Red Cross in the crosshairs
In the continuing theater of the absurd, President Duterte has trained his sights firmly on, not Pharmally Pharmaceutical Corp., but the Philippine Red Cross. The trading company that bagged billion-peso contracts for medical supplies despite a mere P625,000 as paid-up capital would have been a logical target in his whiff-of-corruption campaign. But instead he is coming for the Red Cross and its chair, Sen. Richard Gordon, who also chairs the Senate blue ribbon committee that is investigating Pharmally’s role in an apparent huge rip-off of public funds.
Mr. Duterte announced on Saturday a planned tit for tat: “This is how our game will go. You find fault in us, and we will find fault in you.” He said he was sure to find “plenty of … whatever” in “begin[ning] first” with Gordon, and reiterated that he would sic the Commission on Audit (COA) on the finances of the Red Cross. He warned that Senate Minority Leader Franklin Drilon was also a target, and cited the latter’s supposed questionable connections.
And he threatened to end government transactions with the Red Cross if it would refuse to submit its financial records for accounting. He said the Red Cross — an autonomous humanitarian organization over which, the COA earlier said, it had no jurisdiction — was receiving money from such government agencies as the Philippine Charity Sweepstakes Office, “and, therefore, an audit is in order.”
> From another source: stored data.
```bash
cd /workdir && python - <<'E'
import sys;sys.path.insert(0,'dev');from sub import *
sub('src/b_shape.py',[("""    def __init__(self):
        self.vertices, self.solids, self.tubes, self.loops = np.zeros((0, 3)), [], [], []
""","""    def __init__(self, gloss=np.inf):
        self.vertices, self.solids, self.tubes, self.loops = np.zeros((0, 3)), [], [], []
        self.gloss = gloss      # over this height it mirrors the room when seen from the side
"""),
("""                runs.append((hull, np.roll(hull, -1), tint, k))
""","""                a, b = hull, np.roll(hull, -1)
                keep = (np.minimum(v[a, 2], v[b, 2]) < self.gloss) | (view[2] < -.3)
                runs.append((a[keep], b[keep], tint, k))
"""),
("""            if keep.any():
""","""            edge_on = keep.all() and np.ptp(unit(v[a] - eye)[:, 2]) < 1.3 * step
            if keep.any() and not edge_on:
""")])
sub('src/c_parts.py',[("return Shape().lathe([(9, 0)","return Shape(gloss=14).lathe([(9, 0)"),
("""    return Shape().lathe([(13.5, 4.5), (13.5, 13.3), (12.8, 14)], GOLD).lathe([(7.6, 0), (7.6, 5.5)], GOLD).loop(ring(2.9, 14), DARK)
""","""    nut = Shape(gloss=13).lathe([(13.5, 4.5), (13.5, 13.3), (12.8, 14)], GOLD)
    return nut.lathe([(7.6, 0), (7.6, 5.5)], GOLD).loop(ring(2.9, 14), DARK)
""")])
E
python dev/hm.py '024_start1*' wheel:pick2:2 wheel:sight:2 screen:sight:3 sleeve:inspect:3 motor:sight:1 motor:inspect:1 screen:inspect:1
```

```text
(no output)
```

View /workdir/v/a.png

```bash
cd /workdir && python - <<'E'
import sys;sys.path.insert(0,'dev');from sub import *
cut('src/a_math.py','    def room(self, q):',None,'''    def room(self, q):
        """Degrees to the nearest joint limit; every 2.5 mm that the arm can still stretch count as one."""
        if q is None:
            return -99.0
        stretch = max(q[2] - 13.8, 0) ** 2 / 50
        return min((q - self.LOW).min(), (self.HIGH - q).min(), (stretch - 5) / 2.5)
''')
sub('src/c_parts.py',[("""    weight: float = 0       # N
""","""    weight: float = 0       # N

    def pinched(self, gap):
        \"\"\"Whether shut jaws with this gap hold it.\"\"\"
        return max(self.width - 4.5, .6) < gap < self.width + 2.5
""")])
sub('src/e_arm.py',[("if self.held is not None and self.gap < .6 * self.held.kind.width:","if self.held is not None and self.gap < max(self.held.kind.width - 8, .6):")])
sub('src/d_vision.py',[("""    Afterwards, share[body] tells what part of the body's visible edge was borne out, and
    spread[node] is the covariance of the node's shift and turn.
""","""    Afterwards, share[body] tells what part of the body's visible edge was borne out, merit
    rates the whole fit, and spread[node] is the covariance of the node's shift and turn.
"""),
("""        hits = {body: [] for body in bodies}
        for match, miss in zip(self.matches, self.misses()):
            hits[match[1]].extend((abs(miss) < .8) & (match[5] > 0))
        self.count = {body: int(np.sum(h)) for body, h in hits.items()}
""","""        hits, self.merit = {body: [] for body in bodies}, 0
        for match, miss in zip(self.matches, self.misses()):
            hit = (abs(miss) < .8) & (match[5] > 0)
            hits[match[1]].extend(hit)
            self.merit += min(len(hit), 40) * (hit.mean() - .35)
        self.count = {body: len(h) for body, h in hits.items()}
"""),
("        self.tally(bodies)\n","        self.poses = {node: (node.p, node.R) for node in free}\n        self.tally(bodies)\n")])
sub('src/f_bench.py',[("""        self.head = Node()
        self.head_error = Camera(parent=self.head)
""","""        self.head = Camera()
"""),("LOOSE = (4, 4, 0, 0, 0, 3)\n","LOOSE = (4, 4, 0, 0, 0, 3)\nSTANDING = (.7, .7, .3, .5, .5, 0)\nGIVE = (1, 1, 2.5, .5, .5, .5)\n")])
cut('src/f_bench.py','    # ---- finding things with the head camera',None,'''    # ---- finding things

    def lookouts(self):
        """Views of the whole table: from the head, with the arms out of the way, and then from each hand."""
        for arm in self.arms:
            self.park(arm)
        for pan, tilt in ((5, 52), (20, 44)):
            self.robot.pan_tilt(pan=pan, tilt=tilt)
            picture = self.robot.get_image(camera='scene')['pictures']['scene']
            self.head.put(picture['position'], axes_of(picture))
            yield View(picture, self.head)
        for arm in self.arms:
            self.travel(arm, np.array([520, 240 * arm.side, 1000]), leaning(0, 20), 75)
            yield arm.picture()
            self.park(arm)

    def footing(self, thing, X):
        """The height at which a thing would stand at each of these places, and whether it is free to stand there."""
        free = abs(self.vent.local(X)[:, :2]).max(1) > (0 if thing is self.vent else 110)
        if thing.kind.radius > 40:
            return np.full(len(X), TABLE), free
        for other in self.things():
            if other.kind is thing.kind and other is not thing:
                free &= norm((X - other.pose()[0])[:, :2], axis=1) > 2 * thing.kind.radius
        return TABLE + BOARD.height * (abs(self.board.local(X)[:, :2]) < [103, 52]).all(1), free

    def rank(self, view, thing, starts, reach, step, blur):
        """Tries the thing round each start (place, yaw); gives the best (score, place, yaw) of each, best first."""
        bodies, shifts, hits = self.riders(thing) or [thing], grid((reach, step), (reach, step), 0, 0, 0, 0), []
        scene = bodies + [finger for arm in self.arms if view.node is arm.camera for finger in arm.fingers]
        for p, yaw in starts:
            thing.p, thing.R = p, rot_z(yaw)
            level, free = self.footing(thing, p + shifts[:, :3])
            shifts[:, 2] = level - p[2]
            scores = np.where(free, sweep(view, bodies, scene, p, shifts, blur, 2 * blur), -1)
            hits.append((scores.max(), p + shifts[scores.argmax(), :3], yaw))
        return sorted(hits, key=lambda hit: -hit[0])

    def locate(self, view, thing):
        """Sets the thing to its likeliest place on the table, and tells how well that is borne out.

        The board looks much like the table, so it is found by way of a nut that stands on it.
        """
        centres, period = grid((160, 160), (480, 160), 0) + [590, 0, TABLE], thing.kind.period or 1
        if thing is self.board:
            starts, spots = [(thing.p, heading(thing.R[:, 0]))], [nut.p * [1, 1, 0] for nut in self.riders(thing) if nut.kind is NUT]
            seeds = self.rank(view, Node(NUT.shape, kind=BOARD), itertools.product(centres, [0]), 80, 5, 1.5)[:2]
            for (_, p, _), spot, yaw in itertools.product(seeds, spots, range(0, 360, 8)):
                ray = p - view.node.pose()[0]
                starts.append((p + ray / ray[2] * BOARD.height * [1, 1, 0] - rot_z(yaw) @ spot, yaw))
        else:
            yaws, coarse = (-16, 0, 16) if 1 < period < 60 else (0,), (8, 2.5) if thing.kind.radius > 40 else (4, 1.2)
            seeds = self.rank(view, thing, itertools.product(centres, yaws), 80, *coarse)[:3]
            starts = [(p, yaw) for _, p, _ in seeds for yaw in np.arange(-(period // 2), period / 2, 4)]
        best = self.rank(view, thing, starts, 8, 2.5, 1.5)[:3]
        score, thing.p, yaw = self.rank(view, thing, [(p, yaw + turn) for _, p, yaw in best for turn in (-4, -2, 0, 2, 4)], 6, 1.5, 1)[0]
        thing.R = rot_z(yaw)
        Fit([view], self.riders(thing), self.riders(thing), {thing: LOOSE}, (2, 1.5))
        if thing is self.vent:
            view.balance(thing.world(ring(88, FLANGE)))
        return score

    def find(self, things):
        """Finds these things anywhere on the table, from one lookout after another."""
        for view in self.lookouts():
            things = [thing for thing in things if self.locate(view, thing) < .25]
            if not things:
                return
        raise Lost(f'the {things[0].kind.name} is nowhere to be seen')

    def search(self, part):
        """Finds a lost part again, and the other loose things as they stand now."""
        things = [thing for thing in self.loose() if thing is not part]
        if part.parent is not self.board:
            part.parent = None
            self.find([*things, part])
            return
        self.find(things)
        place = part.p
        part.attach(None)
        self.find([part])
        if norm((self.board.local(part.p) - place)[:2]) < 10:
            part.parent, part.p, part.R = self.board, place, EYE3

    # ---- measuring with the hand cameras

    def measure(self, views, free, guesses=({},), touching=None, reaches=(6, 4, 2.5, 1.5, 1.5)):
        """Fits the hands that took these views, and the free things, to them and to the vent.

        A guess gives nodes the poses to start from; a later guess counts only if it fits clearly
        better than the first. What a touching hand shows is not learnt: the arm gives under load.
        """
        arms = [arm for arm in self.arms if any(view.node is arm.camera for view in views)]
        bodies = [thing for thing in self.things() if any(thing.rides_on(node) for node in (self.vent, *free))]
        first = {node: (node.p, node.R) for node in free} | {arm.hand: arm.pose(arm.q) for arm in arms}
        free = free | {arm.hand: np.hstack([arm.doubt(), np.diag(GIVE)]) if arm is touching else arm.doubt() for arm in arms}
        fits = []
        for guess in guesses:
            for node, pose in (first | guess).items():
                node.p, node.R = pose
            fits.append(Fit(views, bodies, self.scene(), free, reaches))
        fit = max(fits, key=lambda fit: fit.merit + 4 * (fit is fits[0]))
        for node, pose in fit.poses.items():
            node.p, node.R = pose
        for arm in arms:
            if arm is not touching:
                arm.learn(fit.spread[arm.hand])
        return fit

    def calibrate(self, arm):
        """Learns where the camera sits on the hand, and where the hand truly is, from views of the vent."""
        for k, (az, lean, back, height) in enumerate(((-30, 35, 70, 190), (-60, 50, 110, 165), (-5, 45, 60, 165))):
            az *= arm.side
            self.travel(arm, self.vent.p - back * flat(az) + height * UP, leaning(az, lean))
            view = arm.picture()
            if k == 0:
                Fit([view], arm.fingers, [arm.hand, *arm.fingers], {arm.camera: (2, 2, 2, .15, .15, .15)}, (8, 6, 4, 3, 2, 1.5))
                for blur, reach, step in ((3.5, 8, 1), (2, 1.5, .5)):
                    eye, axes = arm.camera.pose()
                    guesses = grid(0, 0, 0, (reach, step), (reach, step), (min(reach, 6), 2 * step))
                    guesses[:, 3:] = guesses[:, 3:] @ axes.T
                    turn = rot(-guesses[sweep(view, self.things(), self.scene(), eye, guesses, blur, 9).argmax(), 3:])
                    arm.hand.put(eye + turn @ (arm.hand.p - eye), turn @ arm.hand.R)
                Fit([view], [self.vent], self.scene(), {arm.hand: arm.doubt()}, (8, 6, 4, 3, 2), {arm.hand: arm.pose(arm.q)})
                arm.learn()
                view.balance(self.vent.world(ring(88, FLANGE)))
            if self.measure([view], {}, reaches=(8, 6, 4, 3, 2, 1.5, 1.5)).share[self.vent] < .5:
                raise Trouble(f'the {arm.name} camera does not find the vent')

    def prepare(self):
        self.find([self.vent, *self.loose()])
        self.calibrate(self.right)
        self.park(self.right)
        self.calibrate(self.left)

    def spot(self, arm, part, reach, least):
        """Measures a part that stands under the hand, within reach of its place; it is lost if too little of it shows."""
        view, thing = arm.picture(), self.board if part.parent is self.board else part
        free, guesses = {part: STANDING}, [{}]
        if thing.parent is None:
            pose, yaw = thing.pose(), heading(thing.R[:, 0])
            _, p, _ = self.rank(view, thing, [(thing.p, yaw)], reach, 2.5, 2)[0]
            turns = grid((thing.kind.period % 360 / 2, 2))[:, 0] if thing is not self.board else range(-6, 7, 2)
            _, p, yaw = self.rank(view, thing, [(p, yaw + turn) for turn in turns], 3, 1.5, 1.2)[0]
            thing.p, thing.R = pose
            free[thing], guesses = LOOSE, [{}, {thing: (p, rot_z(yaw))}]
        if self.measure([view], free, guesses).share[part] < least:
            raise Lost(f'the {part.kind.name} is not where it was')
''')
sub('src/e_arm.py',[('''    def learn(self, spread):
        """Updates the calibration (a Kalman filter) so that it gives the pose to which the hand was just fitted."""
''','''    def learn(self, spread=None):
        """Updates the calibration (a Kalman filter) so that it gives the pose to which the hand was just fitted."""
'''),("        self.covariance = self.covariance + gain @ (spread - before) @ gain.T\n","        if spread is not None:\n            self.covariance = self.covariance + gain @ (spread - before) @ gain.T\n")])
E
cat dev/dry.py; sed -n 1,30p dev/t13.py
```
Why is the President feeling compelled to dig for dirt? Earlier, he bristled at what was being uncovered in the Senate blue ribbon inquiry into the government’s purchase of overpriced medical supplies through Pharmally, and demanded that the senators desist from further looking into the matter. But he could not stop the hearings, with the senators serving notice that a coequal branch of government would not be bullied into folding an investigation that has established, among other suspicious findings, that Pharmally managed to grab the lion’s share of contracts from the Procurement Service of the Department of Budget and Management out of the P42 billion transferred by the Department of Health to it, and that his good friend and former economic adviser, Michael Yang, was a key figure in the transactions.
Already, a Pharmally executive has claimed receiving a death threat for testifying at the Senate inquiry. Adding to the tangled web swiftly unraveling, the President has come to Yang’s defense, saying he ordered his friend to arrange deals with Chinese companies — thus leading him, in Gordon’s estimation, to implicate himself.
Into this bubbling cauldron has been dropped the Red Cross, the audit of which Mr. Duterte is avowedly prepared to go into “a long legal battle” for, if COA chair Michael Aguinaldo refuses to undertake it. Aguinaldo has since said that state auditors could examine the payments made by the Philippine Health Insurance Corp. (PhilHealth) to the Red Cross. Last heard about in relation to payments, PhilHealth is in debt to the humanitarian agency in terms of hundreds of billions of pesos.
In a statement, the Red Cross acknowledged receiving donations from government agencies — funds that, it said, it had “faithfully accounted … in compliance with the [donors’] liquidation and reportorial requirements.” It claimed no “adverse finding” in the COA’s examination of these agencies’ donations (in stark contrast, it must be pointed out, to the state auditors’ discovery of certain agencies’ questionable transactions in 2020). The Red Cross also said the Office of the President may avail itself of pertinent reports directly from these donating agencies or from the COA itself.
As ubiquitous as the Red Cross is in daily life — “always first, always ready, always there,” its secretary general Elizabeth Zavalla reminded Filipinos on ANC — it’s easy to forget its value, or even what it’s doing in the time of the pandemic. Per Dr. Noel Bernardo, its clinical services coordinator, the Red Cross is the country’s “biggest COVID-19 testing institution,” performing almost a fourth of all tests done, with 14 molecular labs in strategic locations nationwide. It treats COVID patients for free in its emergency field hospitals in 61 locations, and conducts “safe, accessible and free” COVID vaccination programs, especially in remote and disadvantaged areas.
It provides free dialysis sessions, ambulance services, and even hot meals for those in quarantine. It is establishing community-based isolation units to protect COVID patients and their families. Here are some figures: “more than 4 million Filipinos tested, 200,000 vaccinated, 35,000 treated, and 3,000 communities protected.”
This is what Malacañang is ranging its guns on as the health crisis deepens, and as corruption shows its face so vividly that the bishops are moved to call on the faithful to resist “the tide of murders and plunder.”